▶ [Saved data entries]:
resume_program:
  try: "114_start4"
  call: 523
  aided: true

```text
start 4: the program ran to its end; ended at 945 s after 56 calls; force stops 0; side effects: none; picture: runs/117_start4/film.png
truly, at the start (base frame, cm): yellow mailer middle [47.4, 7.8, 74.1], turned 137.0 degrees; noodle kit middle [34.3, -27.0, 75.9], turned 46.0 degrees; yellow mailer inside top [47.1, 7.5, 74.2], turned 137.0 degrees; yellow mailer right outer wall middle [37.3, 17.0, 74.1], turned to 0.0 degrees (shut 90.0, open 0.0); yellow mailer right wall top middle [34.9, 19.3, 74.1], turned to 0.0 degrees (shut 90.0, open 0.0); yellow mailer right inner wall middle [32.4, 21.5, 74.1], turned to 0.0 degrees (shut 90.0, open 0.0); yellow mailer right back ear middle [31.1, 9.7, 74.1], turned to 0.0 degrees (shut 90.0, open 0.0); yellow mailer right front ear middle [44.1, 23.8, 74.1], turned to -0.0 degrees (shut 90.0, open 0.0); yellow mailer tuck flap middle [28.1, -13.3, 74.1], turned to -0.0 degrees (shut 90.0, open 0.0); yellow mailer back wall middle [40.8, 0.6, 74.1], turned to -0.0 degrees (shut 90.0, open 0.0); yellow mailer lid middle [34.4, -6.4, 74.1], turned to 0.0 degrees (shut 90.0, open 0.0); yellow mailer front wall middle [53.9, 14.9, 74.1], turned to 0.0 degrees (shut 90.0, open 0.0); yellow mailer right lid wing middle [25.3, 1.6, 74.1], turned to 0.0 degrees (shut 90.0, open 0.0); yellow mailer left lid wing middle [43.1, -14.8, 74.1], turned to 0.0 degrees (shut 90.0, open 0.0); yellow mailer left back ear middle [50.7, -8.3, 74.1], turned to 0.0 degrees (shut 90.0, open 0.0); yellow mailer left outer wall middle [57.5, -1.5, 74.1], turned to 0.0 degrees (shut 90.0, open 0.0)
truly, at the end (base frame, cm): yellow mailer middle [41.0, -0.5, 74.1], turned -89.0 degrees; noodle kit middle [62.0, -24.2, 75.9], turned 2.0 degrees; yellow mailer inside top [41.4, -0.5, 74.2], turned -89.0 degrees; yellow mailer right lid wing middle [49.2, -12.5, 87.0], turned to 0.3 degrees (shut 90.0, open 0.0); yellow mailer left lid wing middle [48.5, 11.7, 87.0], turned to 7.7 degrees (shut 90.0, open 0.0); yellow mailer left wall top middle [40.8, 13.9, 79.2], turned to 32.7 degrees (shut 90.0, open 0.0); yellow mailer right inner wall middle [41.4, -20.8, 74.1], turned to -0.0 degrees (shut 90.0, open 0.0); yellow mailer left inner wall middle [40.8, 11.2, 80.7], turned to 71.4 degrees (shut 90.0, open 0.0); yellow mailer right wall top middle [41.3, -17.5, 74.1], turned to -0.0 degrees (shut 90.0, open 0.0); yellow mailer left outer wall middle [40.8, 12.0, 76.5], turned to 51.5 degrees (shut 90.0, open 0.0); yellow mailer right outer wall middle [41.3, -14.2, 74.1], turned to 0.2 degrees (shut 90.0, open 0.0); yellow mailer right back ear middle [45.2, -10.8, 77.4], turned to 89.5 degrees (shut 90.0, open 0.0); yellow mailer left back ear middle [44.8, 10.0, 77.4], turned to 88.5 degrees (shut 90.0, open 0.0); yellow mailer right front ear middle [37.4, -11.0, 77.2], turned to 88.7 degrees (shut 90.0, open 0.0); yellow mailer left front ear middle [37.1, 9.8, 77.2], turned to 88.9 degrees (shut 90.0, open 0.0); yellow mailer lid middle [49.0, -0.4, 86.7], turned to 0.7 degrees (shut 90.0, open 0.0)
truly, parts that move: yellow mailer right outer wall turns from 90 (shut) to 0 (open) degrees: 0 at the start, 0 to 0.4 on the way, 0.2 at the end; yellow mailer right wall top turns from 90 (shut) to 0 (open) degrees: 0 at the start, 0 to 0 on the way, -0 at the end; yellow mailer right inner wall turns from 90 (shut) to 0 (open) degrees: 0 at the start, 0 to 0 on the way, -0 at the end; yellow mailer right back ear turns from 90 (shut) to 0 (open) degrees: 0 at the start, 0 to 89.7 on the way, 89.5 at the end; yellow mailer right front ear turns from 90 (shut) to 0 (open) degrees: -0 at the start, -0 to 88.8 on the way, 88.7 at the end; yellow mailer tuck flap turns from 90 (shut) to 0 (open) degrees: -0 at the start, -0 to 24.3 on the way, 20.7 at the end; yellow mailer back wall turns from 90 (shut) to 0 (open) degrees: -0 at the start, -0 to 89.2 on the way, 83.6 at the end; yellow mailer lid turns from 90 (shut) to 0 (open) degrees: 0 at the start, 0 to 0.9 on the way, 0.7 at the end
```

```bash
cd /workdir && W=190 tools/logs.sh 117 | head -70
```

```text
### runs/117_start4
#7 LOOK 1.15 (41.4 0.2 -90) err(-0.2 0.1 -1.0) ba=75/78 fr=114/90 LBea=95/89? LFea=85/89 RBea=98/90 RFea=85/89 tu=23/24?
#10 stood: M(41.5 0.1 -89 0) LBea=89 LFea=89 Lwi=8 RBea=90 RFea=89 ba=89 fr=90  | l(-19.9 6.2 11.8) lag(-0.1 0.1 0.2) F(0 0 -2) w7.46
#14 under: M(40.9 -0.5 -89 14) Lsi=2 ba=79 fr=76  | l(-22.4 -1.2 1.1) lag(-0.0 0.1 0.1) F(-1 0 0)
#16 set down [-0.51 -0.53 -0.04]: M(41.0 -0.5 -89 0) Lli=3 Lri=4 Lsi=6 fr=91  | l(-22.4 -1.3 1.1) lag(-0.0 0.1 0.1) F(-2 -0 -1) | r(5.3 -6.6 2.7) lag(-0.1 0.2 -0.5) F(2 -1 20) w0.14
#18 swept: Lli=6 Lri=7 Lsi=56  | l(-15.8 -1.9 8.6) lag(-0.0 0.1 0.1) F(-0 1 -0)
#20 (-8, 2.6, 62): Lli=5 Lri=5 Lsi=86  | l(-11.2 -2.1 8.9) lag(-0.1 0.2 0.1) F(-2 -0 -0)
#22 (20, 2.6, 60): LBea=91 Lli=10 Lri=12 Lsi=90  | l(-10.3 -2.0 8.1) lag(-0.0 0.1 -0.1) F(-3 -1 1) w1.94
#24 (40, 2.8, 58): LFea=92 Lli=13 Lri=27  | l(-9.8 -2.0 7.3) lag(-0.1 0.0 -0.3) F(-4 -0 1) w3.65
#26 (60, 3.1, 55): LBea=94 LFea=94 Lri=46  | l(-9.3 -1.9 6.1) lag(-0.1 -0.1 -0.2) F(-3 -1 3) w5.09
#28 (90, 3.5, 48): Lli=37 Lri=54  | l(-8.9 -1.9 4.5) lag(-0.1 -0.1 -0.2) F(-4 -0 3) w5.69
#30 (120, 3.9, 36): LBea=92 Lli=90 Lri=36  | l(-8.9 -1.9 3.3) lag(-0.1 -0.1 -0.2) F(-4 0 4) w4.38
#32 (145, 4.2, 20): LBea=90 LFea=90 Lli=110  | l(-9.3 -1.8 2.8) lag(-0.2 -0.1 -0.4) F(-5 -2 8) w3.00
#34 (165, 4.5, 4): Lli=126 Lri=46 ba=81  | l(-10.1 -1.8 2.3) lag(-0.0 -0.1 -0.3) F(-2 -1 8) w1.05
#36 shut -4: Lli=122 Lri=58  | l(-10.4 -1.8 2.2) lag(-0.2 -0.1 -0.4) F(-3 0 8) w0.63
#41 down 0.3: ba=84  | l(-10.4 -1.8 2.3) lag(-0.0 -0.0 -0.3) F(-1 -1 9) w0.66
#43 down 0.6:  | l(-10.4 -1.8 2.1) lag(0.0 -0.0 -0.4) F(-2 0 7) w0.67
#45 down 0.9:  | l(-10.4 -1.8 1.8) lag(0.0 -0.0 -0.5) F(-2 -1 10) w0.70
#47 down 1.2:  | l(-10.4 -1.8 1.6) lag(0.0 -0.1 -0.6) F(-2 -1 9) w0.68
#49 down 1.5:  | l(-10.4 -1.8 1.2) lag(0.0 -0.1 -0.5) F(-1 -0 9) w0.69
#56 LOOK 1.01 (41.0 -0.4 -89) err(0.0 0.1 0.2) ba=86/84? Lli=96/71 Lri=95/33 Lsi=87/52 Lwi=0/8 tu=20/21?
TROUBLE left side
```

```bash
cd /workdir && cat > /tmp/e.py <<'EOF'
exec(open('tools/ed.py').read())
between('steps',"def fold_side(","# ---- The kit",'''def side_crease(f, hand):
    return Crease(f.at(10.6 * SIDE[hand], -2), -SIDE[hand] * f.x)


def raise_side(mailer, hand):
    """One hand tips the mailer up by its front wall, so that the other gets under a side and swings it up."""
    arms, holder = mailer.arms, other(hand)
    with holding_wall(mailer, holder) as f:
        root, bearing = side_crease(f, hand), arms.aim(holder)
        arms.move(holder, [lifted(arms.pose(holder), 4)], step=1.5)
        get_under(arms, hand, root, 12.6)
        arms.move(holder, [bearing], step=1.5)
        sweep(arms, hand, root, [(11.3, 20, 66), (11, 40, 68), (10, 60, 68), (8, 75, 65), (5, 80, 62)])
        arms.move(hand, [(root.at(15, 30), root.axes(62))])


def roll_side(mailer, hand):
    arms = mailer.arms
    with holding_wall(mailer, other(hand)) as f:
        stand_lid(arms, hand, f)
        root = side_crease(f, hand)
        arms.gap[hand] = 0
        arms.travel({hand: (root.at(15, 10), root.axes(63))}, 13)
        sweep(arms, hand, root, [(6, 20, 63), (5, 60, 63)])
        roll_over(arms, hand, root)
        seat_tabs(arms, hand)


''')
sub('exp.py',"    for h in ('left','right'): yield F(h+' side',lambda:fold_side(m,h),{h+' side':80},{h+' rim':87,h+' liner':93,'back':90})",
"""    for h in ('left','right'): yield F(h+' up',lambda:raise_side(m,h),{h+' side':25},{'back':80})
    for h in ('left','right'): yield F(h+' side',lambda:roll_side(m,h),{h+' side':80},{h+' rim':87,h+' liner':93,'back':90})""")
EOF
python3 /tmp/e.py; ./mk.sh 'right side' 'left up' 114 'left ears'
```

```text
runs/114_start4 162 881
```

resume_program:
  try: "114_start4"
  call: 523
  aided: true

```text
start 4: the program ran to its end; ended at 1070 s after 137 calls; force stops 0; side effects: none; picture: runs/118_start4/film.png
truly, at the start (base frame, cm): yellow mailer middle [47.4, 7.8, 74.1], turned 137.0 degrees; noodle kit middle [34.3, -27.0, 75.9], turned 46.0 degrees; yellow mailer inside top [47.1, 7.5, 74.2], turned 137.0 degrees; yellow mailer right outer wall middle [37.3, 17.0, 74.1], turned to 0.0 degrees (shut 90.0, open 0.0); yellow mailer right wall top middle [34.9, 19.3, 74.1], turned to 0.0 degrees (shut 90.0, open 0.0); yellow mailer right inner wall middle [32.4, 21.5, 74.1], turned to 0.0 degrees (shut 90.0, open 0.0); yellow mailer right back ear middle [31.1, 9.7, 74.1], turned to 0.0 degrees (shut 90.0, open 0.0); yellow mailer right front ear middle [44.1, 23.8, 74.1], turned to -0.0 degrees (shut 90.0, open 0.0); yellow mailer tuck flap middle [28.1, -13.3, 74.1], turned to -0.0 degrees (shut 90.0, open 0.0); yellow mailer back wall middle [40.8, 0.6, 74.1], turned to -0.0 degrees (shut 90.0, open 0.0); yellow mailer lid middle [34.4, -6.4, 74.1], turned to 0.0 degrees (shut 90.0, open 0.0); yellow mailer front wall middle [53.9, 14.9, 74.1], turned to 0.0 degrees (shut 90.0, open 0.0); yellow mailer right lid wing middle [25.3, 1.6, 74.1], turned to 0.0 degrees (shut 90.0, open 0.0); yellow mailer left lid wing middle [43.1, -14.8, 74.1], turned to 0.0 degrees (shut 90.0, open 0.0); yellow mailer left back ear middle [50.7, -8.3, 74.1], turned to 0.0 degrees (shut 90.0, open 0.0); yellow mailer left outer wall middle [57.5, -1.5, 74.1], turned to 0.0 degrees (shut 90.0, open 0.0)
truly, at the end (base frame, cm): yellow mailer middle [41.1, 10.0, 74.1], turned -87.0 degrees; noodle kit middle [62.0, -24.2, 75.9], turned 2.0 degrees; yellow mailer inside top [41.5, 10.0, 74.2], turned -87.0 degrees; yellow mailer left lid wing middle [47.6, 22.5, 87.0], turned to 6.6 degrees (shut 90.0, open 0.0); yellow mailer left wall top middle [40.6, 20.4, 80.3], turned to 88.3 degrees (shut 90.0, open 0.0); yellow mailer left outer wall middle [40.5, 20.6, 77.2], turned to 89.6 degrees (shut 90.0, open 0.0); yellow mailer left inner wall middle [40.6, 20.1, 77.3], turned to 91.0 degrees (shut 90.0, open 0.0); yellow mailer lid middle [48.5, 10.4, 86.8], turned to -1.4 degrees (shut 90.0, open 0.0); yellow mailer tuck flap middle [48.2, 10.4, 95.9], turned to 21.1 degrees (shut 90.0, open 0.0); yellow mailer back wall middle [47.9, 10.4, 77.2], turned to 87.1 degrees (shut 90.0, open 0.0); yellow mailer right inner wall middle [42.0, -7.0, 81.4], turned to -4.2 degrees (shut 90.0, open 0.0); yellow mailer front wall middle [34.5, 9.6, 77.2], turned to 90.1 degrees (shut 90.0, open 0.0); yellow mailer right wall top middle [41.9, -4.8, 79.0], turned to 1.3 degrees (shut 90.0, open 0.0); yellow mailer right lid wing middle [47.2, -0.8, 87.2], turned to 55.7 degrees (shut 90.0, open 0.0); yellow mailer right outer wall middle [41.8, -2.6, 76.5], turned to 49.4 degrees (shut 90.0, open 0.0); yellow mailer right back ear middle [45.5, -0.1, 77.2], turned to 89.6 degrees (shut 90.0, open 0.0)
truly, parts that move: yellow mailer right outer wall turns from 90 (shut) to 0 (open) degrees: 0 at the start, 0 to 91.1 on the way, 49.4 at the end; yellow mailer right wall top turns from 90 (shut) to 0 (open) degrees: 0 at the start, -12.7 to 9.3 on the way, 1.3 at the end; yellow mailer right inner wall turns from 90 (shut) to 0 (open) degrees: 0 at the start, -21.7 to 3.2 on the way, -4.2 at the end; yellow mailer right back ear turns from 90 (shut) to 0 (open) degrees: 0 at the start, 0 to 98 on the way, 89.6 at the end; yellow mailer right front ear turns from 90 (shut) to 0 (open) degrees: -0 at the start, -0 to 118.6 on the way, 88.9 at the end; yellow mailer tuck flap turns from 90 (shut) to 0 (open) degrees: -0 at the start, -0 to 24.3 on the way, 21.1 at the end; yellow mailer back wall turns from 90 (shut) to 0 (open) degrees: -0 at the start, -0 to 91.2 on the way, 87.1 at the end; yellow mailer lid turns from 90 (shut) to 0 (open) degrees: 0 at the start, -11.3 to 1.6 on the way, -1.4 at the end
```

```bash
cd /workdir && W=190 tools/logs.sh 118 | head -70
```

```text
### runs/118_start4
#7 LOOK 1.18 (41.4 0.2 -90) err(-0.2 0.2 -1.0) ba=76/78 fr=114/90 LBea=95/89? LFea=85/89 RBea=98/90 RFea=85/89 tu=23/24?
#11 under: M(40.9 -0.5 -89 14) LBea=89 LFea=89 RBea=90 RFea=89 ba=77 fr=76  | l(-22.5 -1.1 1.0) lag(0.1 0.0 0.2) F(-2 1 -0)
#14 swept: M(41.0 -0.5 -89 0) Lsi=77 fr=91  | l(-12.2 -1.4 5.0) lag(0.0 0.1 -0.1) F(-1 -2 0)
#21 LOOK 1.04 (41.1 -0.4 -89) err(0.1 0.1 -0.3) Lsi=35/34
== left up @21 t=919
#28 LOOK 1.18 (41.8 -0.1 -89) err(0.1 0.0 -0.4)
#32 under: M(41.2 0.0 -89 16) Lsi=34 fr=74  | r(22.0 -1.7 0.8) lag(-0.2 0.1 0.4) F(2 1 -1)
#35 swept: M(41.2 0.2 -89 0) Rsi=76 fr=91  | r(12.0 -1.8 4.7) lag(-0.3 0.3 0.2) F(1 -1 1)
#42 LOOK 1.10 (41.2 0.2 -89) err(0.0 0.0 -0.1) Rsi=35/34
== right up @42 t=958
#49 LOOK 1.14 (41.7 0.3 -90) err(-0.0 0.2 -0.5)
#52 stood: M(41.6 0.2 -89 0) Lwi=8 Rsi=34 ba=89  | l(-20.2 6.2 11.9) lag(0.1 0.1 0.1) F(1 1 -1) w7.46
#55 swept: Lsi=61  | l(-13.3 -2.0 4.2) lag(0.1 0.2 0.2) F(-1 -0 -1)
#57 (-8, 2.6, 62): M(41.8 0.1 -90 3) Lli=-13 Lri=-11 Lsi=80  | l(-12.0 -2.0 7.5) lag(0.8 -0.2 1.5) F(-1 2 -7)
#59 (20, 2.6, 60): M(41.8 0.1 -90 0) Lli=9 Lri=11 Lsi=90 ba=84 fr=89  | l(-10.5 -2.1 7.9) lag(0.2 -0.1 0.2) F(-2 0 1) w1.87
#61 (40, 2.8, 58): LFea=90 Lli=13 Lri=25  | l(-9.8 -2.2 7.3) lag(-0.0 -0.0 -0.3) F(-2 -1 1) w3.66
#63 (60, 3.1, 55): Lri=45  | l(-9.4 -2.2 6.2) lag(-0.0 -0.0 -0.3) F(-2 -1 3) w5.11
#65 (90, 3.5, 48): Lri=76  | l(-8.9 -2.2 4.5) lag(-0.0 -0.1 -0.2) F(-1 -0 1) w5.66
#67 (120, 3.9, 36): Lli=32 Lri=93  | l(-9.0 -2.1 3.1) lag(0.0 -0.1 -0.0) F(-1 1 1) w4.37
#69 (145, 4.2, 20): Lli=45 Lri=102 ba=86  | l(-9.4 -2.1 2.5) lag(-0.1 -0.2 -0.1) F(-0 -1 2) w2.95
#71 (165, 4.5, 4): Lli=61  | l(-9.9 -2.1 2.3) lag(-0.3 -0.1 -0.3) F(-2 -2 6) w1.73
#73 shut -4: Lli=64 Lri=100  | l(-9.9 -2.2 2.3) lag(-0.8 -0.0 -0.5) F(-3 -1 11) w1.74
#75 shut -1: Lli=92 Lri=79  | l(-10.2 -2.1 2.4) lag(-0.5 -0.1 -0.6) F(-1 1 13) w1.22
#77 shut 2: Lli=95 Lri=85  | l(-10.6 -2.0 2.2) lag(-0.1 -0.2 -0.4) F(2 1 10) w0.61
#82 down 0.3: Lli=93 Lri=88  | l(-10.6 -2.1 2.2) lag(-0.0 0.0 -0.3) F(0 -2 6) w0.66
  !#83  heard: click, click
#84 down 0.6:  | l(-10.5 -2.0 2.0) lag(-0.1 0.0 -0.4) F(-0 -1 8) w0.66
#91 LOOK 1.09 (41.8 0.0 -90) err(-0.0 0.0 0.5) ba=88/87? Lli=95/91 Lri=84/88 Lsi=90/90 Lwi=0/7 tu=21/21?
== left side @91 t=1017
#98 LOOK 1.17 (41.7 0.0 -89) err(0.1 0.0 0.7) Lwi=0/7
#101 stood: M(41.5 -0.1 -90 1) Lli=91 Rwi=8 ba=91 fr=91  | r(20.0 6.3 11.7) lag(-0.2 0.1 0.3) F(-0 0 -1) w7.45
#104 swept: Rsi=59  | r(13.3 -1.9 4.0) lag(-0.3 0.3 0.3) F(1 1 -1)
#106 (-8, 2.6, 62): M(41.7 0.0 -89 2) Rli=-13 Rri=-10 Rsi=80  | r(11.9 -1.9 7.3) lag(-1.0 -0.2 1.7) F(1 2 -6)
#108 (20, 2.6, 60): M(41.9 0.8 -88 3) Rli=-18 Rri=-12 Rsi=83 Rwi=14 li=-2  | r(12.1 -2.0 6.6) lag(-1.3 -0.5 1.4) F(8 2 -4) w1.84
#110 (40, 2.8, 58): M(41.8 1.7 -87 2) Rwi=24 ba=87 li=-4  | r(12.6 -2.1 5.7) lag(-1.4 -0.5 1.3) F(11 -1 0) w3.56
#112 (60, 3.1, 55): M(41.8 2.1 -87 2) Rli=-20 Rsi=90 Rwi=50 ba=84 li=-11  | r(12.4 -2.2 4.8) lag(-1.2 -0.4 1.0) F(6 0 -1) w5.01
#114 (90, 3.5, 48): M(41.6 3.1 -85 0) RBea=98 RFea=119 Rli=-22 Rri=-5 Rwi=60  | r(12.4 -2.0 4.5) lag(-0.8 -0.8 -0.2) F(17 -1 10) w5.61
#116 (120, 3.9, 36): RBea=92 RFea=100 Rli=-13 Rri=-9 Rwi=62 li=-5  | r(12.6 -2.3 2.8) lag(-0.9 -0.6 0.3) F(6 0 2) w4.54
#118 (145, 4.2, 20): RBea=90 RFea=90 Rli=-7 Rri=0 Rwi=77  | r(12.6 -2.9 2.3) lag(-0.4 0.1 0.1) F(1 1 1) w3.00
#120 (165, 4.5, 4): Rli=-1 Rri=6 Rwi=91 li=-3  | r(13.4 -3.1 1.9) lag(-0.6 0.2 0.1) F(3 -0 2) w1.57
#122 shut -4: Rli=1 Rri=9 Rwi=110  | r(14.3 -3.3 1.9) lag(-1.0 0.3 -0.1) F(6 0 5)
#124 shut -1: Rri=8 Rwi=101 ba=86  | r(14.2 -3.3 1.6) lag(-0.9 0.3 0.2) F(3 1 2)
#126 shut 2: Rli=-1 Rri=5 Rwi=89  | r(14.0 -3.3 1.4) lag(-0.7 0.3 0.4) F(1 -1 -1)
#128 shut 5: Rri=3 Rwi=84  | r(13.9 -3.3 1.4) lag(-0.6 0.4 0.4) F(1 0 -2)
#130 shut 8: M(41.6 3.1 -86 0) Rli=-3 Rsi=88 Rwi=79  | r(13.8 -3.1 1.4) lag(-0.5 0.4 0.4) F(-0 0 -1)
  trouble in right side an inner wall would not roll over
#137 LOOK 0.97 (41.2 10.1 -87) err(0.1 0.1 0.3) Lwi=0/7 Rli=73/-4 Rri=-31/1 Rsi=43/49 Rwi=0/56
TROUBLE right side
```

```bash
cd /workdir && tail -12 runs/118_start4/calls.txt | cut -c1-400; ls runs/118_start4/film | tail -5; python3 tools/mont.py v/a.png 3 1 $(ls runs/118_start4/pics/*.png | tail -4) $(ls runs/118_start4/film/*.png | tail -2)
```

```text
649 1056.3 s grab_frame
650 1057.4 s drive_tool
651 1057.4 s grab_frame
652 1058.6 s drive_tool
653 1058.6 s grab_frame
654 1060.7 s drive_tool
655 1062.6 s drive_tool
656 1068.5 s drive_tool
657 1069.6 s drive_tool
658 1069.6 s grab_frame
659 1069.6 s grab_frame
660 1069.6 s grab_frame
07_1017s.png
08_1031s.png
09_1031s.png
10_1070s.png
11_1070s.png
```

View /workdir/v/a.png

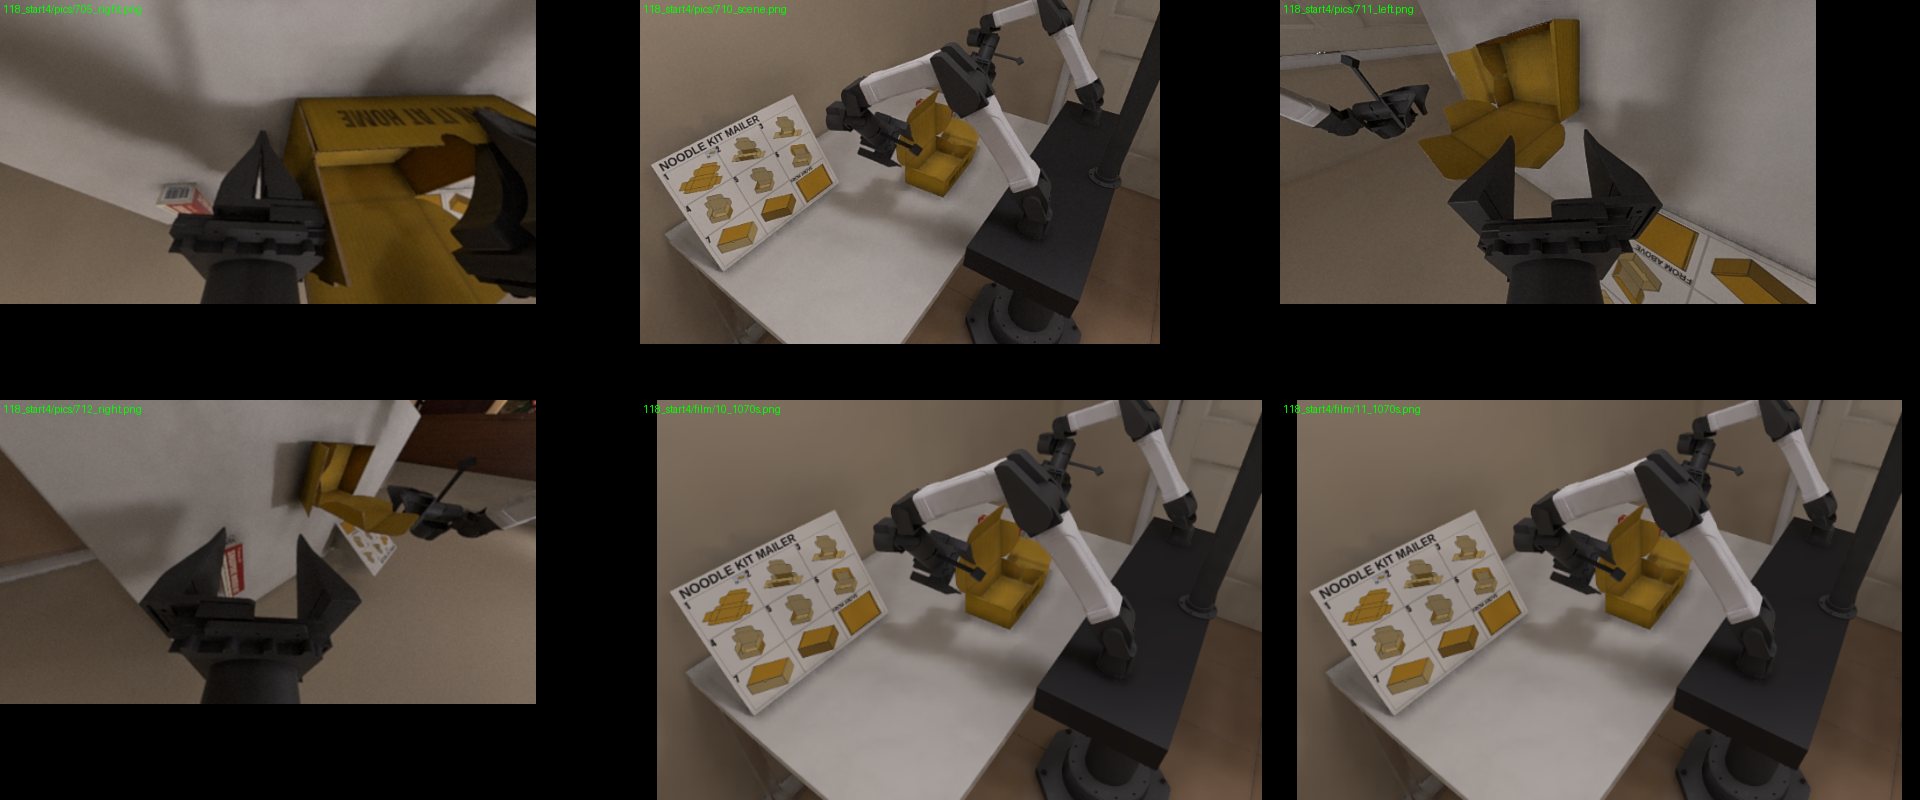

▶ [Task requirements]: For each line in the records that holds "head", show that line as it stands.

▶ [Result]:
cd /workdir && W=190 tools/logs.sh 117 | head -70
cd /workdir && W=190 tools/logs.sh 118 | head -70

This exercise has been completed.